(File pix) Students visiting the Brave-Hearts programme at Pusanika, UKM, can try on and walk around in various costumes from different eras in England. Pix by NSTP/Saddam Yusoff

AS first-year students of Universiti Kebangsaan Malaysia (UKM) arrived at the Brave-Hearts site in UKM’s Pusanika, they were greeted with sights, sounds and smells that sent their senses reeling.

An air of excitement surrounded the booths offering information and activities by 14 faculties involved in the programme under Citra UKM centre.

Brave-Hearts, which stands for “Bringing Real Activities Via English Hands-on Experience and Rewarding Tasks”, is an out-ofclass English enhancement programme for UKM students.

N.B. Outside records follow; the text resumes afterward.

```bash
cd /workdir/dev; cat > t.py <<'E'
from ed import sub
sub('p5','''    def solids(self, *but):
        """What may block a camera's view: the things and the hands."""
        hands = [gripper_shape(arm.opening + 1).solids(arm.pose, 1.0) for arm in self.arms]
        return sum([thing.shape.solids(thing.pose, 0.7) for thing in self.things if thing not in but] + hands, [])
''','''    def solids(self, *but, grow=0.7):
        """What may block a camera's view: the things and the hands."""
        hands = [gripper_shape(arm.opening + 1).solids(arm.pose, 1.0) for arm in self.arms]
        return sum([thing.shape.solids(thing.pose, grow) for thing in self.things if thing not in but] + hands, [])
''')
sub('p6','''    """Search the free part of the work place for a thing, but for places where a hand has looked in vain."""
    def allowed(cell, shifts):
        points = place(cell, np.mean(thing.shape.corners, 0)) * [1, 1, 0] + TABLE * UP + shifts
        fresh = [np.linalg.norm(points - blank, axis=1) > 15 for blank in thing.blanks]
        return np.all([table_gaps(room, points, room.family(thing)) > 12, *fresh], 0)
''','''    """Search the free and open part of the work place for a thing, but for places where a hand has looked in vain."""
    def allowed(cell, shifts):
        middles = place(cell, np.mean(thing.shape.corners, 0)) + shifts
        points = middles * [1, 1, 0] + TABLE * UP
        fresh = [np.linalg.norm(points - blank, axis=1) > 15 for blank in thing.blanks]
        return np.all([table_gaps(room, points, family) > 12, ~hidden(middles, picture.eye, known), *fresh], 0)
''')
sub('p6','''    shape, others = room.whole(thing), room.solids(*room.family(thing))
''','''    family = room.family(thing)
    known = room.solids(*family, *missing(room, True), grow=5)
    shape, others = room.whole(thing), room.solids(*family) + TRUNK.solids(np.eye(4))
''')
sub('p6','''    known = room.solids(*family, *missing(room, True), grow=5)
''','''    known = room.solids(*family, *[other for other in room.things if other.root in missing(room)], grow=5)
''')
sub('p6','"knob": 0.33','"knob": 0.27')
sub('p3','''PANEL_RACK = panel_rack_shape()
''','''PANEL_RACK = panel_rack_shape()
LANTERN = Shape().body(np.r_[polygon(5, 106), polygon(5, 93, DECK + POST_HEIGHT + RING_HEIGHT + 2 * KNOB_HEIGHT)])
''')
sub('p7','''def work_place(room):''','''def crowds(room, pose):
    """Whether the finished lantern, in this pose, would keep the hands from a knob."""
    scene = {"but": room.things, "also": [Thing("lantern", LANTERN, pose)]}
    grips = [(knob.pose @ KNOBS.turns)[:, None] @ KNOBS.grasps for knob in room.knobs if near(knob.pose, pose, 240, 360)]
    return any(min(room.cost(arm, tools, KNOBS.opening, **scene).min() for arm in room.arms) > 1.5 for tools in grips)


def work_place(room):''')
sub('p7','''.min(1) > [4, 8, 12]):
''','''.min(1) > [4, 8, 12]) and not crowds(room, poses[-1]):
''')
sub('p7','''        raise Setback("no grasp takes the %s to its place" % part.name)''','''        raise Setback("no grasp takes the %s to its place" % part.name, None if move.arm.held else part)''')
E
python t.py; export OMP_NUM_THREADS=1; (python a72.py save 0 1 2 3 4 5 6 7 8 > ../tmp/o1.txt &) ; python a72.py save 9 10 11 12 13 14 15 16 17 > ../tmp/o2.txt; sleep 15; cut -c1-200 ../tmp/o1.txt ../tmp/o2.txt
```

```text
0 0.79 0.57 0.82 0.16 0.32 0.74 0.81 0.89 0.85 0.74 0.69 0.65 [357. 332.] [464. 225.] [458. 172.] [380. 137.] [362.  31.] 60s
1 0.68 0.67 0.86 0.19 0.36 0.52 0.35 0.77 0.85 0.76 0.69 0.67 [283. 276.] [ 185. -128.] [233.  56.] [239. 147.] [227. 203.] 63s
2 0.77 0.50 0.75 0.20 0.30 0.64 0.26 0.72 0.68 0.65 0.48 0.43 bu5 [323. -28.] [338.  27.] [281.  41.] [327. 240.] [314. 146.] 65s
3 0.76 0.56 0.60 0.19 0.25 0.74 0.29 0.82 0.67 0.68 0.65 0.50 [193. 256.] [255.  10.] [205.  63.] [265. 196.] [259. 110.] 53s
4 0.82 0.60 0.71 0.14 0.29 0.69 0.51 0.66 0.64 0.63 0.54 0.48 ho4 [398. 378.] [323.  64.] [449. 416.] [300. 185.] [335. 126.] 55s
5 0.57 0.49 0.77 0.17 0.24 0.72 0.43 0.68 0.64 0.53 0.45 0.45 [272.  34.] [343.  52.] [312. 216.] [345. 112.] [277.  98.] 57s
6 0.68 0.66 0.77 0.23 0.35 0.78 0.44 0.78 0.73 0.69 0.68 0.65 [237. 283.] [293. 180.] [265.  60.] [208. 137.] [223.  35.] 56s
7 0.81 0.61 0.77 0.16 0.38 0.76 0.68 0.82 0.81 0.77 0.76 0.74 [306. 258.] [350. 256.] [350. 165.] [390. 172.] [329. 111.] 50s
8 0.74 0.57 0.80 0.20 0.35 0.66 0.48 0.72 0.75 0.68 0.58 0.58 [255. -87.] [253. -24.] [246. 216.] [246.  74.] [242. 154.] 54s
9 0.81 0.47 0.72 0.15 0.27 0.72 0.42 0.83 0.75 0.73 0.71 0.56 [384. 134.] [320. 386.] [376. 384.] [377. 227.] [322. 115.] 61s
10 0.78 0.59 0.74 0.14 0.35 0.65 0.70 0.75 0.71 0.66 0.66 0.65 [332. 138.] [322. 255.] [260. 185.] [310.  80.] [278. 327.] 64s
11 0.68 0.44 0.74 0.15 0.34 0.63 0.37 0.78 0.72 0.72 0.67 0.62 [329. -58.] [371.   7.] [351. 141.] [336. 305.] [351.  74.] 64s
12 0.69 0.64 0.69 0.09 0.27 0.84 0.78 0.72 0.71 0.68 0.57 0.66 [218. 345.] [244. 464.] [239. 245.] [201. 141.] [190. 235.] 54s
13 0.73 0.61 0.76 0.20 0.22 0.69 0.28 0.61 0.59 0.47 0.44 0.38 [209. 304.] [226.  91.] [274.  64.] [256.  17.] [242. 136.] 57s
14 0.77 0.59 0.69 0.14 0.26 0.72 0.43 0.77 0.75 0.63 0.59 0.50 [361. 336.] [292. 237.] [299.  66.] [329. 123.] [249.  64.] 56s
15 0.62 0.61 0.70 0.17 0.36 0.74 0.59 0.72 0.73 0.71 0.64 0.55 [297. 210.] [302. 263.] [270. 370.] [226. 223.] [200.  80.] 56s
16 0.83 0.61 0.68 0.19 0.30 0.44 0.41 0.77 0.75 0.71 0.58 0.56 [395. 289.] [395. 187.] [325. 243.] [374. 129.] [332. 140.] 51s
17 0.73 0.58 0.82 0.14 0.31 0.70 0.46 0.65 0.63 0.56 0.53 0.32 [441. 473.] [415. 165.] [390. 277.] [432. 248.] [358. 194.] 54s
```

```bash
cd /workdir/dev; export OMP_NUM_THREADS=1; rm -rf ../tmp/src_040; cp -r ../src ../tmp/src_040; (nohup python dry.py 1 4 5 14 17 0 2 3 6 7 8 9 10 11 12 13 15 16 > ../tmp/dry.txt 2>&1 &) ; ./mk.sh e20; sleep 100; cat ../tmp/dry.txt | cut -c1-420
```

Now in its fourth year, the programme is aimed at creating interest among students with lower English proficiency levels to learn the language, and boost their confidence to converse in the language.

At one of the booths, Aishah Mutmainnah Khairul Annuar, 21, is seen encouraging visitors to try out costumes from different English eras. The Liberal Studies student herself was clad in a dark velvet Victorian-era gown, complete with a beaded headpiece that she had sewn all night.

Aishah said introducing clothes worn by people in England, such as tunics, gowns, ruffled collars, lace veils and corsets, could help to spark interest among undergraduates to learn words related to clothes.

“Personally, I am excited to be wearing this Victorian-era dress. Through the pieces of clothing we have, students like me can learn new words associated with clothing,” said Aishah.

Similarly, other booths offered activities that focused on awareness of language functions and vocabulary building, such as Readers’ Theatre, a Snake-and-Ladder game and a mock Moot Court, where all of the activities were conducted in English.

At the mock “court” booth, students take up roles as judge, defendant, public prosecutor, accused, bailiff and so on, to act out a scene in the courtroom using a script prepared. The booth was a hit as group after group of students signed up to give it a try.

To make this year’s programme even better, Citra UKM’s deputy director (Communication), Professor Madya Dr Zarina Othman said all 14 faculties under the centre were roped in to participate and set up booths.

“Brave-Hearts 2018 features the involvement of faculties to showcase their disciplines through communicative activities in English,” she said.

“This will be an opportunity for students from different disciplines to realise the role of English and communication in their respective fields.

“This initiative creates the ambience needed to boost students’ mastery of English and their motivation and confidence to use English.”

Zarina said every learner was unique and successful language learning depended on how students felt about a language.

“Less positive feelings, like lack of motivation, low self-confidence and anxiety, are contributing factors that could hamper success in language learning,” she said.

“The affective factor is one aspect that needs to be addressed and enhanced outside formal learning environment where language practitioners are more able to work on providing students with a conducive environment in line with the concept of immersion.”

UKM deputy vice-chancellor (Academic and International affairs) Professor Datuk Dr Mohd Marzuki Mustafa, who graced the event, said: “The best way to learn English is to go to an English-speaking country. But, because that is impossible for our students, we decided to bring everything that is English to them instead.”

“Even though this is just a one-day event, it is hoped that the interest generated can be sustained for a long time. The momentum can be kept through the classes held by lecturers, too.”

Since its inception in 2013, UKM’s Citra Education has sought to produce knowledgeable and flexible graduates, who are experts in their disciplines and, at the same time, having excellent soft skills.

New students who enrol are required to take up either 30 or 40 credit units of Citra education courses depending on whether they are in professional, or non-professional/ standard programmes.

The Citra Education course is made up of compulsory courses and Citra courses. The compulsory courses encompass those such as Basic Entrepreneurship and Innovation, Islamic and Asian Civilisations, Ethnic Relations and Soft Skills.

Citra University Centre deputy director (Competency), Associate Professor Dr Adi Irfan Che Ani said first-year students were required to choose courses from six domains offered. They are Ethnics, Citizenship and Civilisation, Language, Communication and Literacy, Quantitative and Qualitative, Leadership, Entrepreneurship and Innovation, Science, Technology and Sustainability, and Family, Health and Lifestyle.

“This is to create balanced and well-rounded students to fulfil the nation’s needs in producing human capital that can face the challenges of economic development based on knowledge and innovation,” said Adi.